En novembre 2013, l’album est sacré meilleur album indépendant de l’année en Nouvelle-Zélande. Rien d’étonnant pour un album de cette qualité ! Dès les premiers titres, on est emporté dans le monde de Nielson, un univers qui tire son inspiration à la fois du rock psychédélique, de la soul et du funk. Les mélodies sont uniques et la batterie parvient à donner l’énergie nécessaire pour que ça bouge, sans trop en faire. L’album est volontairement enregistré avec du matériel laissant à désirer, créant un son légèrement abîmé mais d’une authenticité rare. Nielson est l’artisan unique de la composition : il s’occupe de tout sauf de la batterie. Les trois titres du milieu, commençant par « The opposite of Afternoon » sont les témoins du talent de guitariste de Ruban Nielson. Il est encore plus intéressant de le voir jouer, car on peut se rendre compte de l’étendu de sa technique.

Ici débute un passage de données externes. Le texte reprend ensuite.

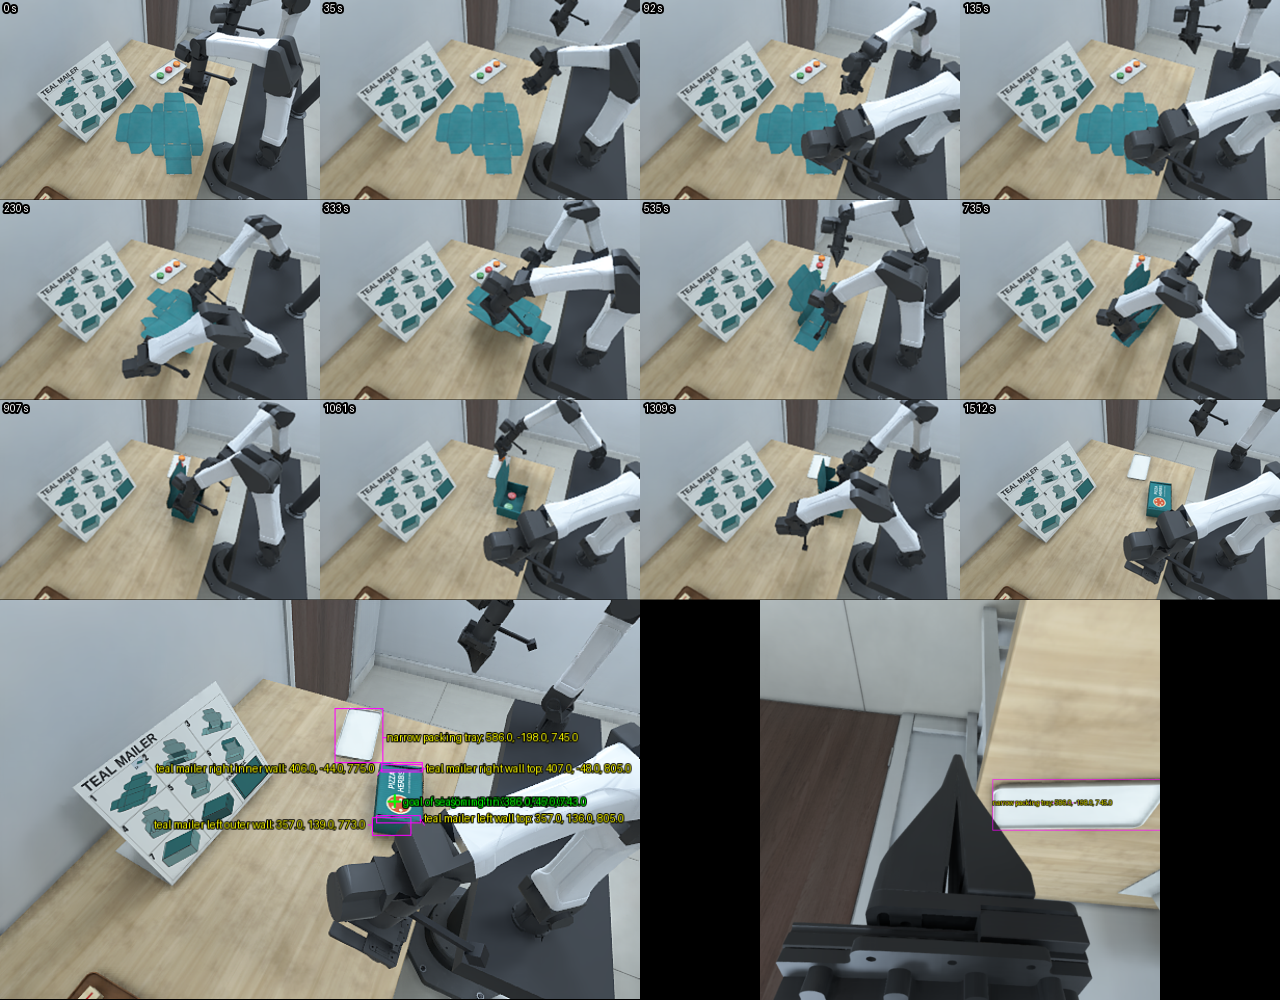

Autre fait intéressant : l’album sera aussi sorti en version limitée spéciale, une version acoustique. Nielson a toujours joué de l’électrique et ne pensait pas qu’il était capable de jouer correctement autrement. Il a réussi à se prouver le contraire en sortant cette édition limitée. Le vinyle est d’un magnifique bleu marbré et comme seule la moitié des chansons de l’album original sont reprises, il est uniquement pressé sur une des faces, laissant l’autre totalement lisse.

 

J’espère que je vous aurai donné envie de découvrir ce groupe et tout particulièrement cet album, qui est, selon moi, probablement le meilleur titre que la musique alternative ait pu nous offrir ces dernières années.